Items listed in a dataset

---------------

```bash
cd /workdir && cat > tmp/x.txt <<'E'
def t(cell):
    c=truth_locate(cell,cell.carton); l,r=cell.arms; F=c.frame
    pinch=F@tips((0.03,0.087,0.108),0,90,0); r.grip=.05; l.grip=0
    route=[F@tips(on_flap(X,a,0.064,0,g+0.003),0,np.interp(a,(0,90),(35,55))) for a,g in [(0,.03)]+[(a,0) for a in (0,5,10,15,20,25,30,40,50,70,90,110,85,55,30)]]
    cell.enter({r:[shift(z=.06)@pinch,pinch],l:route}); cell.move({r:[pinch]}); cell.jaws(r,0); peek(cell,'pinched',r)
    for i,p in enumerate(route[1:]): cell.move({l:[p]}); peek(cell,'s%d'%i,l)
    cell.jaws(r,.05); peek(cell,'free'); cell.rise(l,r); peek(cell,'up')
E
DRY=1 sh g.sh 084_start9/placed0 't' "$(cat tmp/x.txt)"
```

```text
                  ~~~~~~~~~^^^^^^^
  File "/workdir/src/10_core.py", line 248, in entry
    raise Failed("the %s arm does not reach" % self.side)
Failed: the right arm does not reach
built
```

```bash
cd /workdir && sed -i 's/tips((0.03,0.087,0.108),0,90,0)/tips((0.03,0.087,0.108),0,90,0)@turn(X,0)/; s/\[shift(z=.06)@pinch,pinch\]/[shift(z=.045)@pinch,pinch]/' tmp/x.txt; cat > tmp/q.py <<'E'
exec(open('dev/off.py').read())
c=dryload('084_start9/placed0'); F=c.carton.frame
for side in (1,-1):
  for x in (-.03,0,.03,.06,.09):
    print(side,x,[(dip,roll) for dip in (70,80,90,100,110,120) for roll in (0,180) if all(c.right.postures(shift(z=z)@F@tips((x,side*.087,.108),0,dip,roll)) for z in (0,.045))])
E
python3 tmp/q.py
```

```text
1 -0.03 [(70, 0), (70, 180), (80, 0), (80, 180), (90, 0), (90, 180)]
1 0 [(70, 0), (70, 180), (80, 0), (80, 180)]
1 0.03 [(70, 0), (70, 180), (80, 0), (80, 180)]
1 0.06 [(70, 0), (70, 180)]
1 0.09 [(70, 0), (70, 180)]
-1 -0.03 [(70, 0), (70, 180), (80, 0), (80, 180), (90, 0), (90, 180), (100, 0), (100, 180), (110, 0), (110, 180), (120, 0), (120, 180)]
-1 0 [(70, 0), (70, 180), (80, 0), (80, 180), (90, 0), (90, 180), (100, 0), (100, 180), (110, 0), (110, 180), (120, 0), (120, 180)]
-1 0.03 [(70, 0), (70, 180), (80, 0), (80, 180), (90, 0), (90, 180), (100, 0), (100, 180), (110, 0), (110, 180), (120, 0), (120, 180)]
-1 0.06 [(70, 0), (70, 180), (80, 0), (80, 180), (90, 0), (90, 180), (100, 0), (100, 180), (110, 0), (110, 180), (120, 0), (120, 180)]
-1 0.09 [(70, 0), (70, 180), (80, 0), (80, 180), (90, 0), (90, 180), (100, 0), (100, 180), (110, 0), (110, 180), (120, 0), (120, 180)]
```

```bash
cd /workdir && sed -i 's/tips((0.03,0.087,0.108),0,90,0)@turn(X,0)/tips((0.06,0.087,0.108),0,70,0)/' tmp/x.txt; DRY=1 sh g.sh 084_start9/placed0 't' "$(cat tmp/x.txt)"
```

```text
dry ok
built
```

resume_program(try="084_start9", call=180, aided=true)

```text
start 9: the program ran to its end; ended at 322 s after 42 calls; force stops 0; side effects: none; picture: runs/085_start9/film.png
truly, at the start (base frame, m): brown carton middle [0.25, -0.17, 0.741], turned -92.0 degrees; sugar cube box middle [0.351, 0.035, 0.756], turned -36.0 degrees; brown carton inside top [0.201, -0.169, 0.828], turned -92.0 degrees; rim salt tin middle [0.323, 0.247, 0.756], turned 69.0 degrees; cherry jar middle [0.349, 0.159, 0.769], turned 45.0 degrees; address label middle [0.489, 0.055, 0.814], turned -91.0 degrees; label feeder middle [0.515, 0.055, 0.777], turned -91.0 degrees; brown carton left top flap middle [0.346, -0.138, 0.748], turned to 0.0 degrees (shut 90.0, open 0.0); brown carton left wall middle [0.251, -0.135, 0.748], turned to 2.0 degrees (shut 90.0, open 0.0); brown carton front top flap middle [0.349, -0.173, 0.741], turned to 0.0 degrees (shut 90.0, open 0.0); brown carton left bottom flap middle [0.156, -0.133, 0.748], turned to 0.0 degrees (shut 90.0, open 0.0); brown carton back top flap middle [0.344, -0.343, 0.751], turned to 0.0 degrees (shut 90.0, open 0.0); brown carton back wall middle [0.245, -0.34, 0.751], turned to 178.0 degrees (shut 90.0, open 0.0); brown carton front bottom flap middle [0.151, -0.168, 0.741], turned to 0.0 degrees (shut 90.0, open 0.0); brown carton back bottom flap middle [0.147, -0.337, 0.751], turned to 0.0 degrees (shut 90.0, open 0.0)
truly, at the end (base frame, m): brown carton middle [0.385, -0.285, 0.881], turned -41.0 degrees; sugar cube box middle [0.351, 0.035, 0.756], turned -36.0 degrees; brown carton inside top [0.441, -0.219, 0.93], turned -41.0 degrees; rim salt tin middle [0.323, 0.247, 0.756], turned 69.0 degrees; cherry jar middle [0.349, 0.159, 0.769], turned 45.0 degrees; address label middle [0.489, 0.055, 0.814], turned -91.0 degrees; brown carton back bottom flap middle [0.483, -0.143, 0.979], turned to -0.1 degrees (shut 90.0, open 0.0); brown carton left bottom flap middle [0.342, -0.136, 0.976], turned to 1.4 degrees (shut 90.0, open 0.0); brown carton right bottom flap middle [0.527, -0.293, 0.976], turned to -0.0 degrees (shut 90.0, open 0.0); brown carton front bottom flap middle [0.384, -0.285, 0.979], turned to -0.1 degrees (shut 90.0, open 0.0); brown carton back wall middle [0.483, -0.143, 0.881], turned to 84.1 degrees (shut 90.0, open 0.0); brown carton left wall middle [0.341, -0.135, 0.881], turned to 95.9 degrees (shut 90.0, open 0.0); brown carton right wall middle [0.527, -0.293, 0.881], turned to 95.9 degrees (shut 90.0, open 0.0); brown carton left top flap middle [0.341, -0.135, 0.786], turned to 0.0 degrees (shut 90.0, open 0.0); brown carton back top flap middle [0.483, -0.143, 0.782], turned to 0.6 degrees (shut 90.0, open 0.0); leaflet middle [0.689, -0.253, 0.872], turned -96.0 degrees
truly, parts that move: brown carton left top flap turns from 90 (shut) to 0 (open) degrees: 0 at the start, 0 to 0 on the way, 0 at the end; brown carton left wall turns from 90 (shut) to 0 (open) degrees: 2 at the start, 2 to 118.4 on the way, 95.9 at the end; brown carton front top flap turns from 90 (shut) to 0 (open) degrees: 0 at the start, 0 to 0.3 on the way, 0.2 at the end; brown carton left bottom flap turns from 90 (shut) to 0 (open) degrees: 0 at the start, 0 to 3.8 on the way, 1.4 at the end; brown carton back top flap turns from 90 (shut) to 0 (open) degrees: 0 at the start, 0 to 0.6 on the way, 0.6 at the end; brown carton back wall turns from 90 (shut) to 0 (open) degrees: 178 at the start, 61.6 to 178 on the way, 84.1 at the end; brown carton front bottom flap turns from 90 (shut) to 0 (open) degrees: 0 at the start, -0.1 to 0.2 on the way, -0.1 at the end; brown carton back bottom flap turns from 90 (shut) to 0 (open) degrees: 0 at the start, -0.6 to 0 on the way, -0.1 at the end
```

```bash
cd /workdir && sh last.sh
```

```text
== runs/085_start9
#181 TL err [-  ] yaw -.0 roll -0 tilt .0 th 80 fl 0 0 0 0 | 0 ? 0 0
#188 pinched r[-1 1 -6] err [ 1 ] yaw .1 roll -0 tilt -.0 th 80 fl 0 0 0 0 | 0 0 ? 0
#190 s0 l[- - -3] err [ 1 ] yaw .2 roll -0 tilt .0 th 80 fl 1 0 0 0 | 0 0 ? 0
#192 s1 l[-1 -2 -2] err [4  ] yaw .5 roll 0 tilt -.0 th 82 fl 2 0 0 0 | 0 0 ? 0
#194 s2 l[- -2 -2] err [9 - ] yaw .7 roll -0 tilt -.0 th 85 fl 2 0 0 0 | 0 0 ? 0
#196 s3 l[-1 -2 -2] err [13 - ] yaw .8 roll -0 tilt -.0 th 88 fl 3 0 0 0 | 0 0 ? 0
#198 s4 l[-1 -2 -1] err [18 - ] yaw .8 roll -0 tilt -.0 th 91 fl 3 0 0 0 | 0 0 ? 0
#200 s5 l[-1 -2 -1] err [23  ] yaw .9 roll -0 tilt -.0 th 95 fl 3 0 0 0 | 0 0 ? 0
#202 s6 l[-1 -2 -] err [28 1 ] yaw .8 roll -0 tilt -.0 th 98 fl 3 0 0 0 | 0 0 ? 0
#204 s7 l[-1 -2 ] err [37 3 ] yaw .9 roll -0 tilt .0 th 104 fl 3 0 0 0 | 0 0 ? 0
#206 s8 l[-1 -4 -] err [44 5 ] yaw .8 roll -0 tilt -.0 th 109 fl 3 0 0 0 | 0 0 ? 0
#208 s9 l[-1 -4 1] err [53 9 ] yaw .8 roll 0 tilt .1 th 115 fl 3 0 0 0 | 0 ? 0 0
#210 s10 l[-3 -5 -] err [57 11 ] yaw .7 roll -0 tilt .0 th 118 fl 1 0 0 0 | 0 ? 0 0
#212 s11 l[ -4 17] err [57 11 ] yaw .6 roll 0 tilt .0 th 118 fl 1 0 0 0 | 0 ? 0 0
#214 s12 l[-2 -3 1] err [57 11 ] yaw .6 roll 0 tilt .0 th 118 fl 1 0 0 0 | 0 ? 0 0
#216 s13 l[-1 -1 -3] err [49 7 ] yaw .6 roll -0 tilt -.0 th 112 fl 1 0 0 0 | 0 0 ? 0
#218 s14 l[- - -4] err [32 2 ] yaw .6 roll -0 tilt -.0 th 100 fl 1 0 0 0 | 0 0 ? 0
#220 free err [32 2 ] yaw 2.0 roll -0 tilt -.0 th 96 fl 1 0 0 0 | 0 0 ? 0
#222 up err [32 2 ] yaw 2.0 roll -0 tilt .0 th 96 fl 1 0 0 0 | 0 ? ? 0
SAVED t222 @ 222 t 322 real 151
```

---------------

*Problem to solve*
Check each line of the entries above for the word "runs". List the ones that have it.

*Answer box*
start 9: the program ran to its end; ended at 322 s after 42 calls; force stops 0; side effects: none; picture: runs/085_start9/film.png
== runs/085_start9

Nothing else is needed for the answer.